The land constraint you mentioned is the key challenge though, even optimistic assessments from the IEA suggest biomass approaches top out at 3-4 Gt/yr globally due to available sustainable feedstock. This is substantial but falls short of the 10+ Gt/yr that climate models suggest we'll eventually need.

That's precisely why we're exploring electro-swing approaches despite their current higher costs. We believe there's room for multiple carbon removal methods in the solution space, especially when considering land use constraints.

You raised valid concerns about MOF manufacturing costs and durability under real-world conditions. These are exactly the technical hurdles we need to overcome. Our next step is to run a head-to-head TEA comparing slow-pyrolysis bagasse biochar vs electro-swing MOF DAC, using identical discount rates, power costs, and storage assumptions.

Would you mind sharing which specific aspects of the MOF approach you see as most problematic from a manufacturing or scalability perspective? Your industrial chemistry perspective could help us identify blind spots in our thinking.

And would you mind if we could talk more about this in DMs? 

Thank you! Yes, you're right that a real moonshot needs solid foundations.
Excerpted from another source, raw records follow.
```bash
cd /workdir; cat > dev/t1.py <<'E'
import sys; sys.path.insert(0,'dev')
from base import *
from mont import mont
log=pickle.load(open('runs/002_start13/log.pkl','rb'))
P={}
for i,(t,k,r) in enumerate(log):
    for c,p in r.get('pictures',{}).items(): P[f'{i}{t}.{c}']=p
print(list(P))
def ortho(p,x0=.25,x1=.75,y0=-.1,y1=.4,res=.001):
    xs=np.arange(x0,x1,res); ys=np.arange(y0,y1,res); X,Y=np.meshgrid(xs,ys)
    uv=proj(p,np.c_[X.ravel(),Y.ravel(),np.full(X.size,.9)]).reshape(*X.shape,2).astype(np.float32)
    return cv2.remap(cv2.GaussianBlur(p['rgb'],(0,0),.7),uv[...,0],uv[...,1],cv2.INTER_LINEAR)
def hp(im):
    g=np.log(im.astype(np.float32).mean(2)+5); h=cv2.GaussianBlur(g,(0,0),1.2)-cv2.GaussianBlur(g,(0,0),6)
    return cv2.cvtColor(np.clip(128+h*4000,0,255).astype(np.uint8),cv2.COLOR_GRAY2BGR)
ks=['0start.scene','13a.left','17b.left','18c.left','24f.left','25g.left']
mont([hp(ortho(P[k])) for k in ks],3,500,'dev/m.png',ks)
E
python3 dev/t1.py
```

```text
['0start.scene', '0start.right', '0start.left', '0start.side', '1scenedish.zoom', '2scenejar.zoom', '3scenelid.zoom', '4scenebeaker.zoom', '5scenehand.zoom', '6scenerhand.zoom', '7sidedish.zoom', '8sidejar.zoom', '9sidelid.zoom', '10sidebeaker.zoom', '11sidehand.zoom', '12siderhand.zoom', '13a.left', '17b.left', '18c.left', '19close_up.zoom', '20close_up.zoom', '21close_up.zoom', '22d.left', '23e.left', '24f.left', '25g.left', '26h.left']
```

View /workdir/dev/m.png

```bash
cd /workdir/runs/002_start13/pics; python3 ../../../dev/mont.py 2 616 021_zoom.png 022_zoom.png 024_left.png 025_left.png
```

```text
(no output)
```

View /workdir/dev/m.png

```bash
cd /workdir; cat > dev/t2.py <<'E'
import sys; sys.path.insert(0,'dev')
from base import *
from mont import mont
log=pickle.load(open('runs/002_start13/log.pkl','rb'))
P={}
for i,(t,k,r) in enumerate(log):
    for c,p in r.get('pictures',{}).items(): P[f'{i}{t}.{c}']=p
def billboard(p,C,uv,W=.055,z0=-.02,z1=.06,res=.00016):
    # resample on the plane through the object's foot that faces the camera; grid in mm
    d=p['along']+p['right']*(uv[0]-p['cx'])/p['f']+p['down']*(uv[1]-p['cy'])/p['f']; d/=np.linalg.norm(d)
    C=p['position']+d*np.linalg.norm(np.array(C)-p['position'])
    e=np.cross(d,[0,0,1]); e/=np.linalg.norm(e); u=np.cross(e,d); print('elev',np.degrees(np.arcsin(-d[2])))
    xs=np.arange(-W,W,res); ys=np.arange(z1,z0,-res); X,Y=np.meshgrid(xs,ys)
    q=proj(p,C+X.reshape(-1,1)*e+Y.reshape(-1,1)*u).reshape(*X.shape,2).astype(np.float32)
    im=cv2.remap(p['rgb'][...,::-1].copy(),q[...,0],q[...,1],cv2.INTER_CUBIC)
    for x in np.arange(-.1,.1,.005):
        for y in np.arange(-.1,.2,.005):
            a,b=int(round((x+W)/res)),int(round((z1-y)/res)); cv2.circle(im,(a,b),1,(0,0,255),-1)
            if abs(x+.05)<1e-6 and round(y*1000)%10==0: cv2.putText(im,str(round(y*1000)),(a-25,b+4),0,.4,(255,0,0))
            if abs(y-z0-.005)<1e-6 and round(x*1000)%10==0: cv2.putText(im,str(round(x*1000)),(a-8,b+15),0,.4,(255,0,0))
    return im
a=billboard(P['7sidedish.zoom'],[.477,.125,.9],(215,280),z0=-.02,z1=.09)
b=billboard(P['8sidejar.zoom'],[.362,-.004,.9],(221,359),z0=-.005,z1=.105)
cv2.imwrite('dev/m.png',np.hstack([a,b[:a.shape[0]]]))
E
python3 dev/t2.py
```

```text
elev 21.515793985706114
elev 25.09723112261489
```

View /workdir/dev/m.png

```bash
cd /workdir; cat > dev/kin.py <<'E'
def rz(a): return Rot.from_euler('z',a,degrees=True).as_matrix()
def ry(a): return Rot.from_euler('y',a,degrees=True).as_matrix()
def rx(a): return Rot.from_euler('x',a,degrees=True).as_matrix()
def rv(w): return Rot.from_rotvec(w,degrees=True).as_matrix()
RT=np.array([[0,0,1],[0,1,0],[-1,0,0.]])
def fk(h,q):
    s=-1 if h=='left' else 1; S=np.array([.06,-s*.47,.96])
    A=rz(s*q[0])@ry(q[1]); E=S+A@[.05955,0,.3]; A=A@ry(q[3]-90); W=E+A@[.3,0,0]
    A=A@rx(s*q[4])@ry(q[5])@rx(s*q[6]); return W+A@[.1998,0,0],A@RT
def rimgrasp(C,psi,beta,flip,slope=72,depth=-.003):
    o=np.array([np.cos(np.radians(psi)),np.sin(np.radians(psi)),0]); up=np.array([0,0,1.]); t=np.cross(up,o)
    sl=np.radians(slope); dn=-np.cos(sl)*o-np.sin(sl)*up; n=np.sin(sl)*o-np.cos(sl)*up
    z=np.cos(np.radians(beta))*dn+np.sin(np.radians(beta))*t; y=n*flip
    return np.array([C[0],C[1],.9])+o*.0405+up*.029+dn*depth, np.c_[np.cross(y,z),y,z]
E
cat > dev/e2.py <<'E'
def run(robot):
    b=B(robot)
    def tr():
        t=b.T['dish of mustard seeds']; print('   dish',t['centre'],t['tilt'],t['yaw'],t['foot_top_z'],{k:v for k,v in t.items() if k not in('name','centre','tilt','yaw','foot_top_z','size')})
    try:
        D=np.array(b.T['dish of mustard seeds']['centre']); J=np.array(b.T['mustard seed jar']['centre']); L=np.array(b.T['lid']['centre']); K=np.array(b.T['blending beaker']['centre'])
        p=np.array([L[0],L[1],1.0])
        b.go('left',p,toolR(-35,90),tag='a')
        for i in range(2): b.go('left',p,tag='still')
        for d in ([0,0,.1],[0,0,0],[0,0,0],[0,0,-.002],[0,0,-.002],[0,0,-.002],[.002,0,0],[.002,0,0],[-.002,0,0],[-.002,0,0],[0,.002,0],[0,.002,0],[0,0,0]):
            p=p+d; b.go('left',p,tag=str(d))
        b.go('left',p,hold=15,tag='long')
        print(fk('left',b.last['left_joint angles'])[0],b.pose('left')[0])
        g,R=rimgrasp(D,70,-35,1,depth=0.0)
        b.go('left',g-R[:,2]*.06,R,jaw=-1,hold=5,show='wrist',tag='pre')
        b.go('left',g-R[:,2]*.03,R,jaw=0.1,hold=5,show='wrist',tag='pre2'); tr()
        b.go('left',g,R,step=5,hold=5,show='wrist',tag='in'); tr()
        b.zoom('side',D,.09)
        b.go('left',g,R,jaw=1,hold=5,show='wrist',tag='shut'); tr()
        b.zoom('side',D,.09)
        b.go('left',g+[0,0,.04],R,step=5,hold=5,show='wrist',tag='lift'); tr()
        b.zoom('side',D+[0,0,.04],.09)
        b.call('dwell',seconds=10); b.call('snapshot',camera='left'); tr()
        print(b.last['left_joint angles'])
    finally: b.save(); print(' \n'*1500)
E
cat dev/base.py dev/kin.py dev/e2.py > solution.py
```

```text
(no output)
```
I'm actually a high school student working on this as part of a TKS moonshot project. We're exploring big ideas that could potentially make a difference, even if we don't have all the manufacturing expertise yet.

Your technical feedback is really valuable since it highlights the practical challenges any real implementation would face. The points about materials cost and the gap between lab and real-world performance are exactly the kind of things we need to consider.

Our project is more conceptual at this stage, but learning about these real engineering and economic constraints is super helpful for understanding what it would actually take to make something like this work.

Would you mind sharing what you think would be the most promising direction for carbon removal technology based on your knowledge of industrial chemistry? I'd love to learn more about which approaches you see as most viable.

Hey bhauth,

Consider this, we're proposing a moonshot here, not just an incremental product improvement.

The Wright brothers' first flight went 120 feet. People rightfully said "that can't possibly scale to cross oceans with hundreds of passengers." But engineering evolution changed everything. That's what we're aiming for.

On your specific points:

1. About concentration differences: Yes, the Hemmatifar paper shows both capture at 400ppm AND release at dilute concentrations, which is the hard part. The 0.7 MWh/t already factors in the energetics of the concentration swing. That's what makes the faradaic efficiency measurement meaningful, it's measuring useful work against the thermodynamic minimum.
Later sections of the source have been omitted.